Methodology tracks neuron paths, gene expression concurrently | Spectrum

Mapping of neurons: BARseq2 can track neuronal pathways and at the same time measure gene expression within cells. In this mouse brain slice, each point represents the location of a unique mRNA molecule and each color represents a different gene.

Courtesy of Xiaoyin Chen

A new method can map the pathways of thousands of neurons in mice while quantifying the expression of dozens of genes in these cells.

The technique, called BARseq2 and described in Nature Neuroscience in May, could help researchers create a large-scale map of the neuronal circuits relevant to autism in mice, including at different stages of development, according to study researcher Xiaoyin Chen, a postdoctoral fellow in Anthony Zador’s lab at Cold Spring Harbor Laboratory in New York. Chen will join the Allen Institute in Seattle, Washington, in August.

BARseq2 extends the team’s original BARseq method that they reported on in 2019. This version maps neural projections – or where the axon of each neuron crosses the brain – and could measure the level of expression of up to three genes in those cells.

For BARseq2, the researchers first have to create a set of short strands of DNA with random sequences and convert them into RNA. They then package each RNA sequence in a Sindbis virus, an alphavirus that was first isolated in Egypt in 1952. Each modified virus infects a neuron in the animal and delivers its RNA load, giving each cell a unique molecular barcode.

“As soon as the barcode infects a neuron, it begins to replicate and makes millions of copies,” says Chen. “The barcodes are transported to the axons, so you essentially fill the entire neuron and all axons and dendrites with that particular barcode.”

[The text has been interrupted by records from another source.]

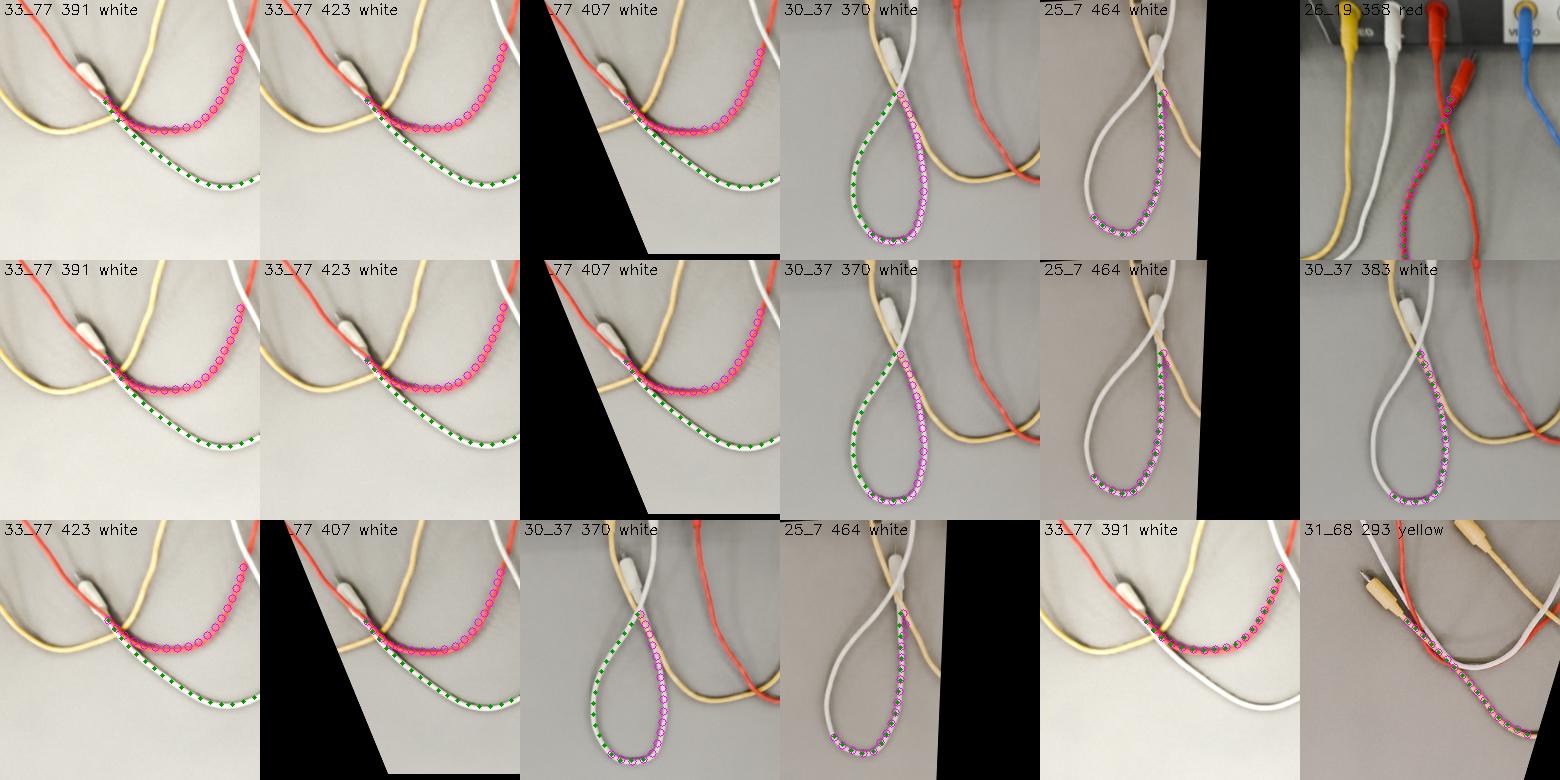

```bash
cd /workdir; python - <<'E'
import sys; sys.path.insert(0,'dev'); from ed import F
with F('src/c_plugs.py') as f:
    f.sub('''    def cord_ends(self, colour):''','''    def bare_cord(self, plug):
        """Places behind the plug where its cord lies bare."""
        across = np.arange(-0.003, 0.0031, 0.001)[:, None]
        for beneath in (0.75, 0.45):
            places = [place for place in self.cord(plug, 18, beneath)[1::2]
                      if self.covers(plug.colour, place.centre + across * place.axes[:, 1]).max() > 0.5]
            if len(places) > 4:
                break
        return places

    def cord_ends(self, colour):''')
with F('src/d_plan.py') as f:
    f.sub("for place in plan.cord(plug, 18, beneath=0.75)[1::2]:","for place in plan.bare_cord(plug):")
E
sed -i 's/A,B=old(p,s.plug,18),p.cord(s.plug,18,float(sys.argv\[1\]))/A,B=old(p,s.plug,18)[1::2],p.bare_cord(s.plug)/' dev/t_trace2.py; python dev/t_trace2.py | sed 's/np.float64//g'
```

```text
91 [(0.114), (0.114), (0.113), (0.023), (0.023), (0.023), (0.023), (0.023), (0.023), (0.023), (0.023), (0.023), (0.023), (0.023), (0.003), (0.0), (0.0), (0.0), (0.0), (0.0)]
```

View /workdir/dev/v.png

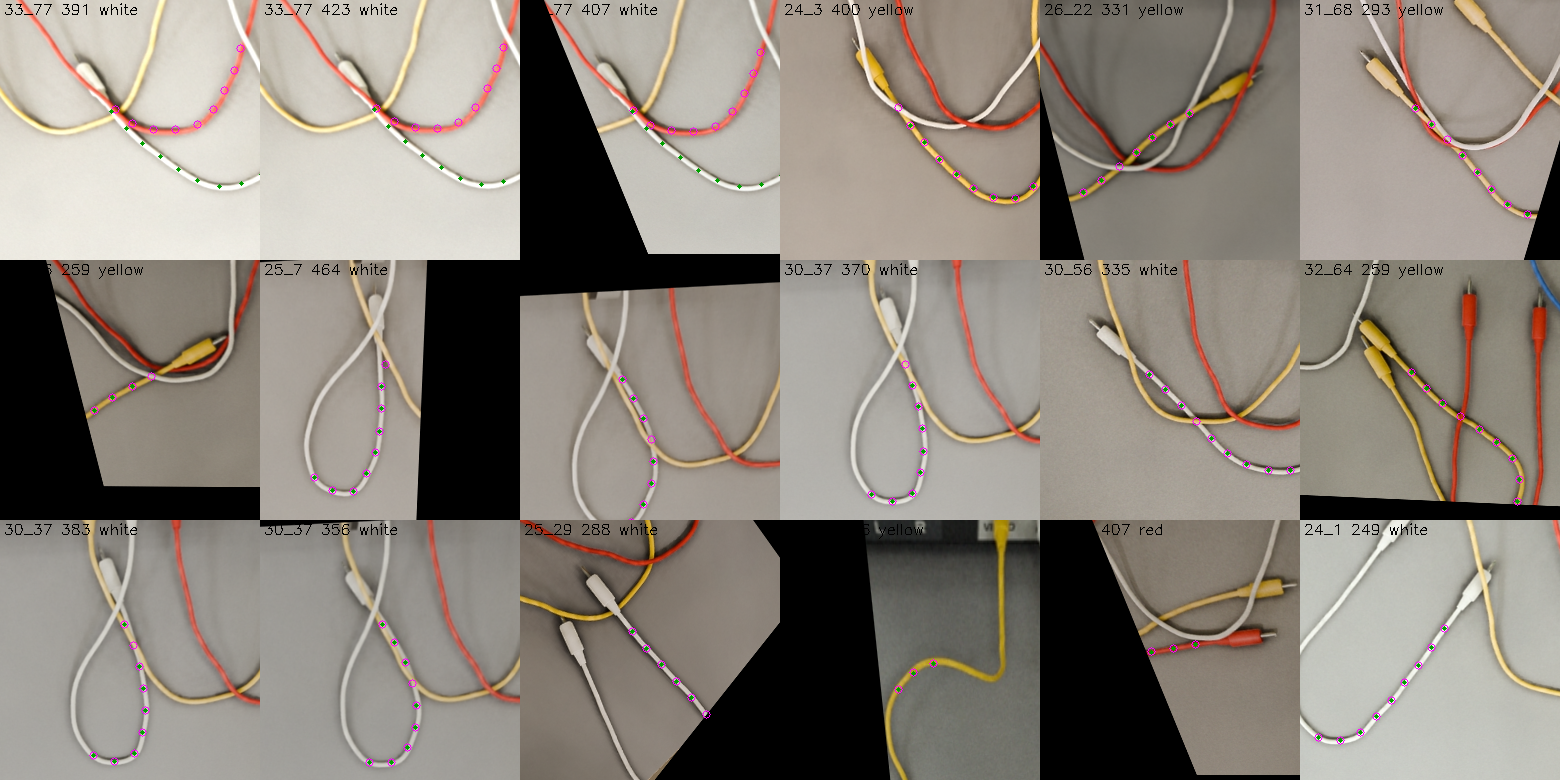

The next day, researchers use chemicals to fix the RNA molecules in brain slices. Then they artificially duplicate the barcode in each neuron to create more easily recognizable clusters. The sequencing of the RNA in the clusters shows the barcode present in each neuron. To demonstrate the technique, Chen and his colleagues created tens of millions of RNA barcodes and injected them into individual mice.

Points count:

Using a similar approach, researchers can measure the expression levels of dozen of different genes in neurons. They wash the brain slices of the mice with a short DNA sequence – a so-called primer – that binds to RNA copies of the gene of interest. They then convert the target RNAs into DNA and sequence them within the brain slices. Each RNA molecule forms a fluorescent spot; the number of spots reflects the level of expression of the gene in the cell.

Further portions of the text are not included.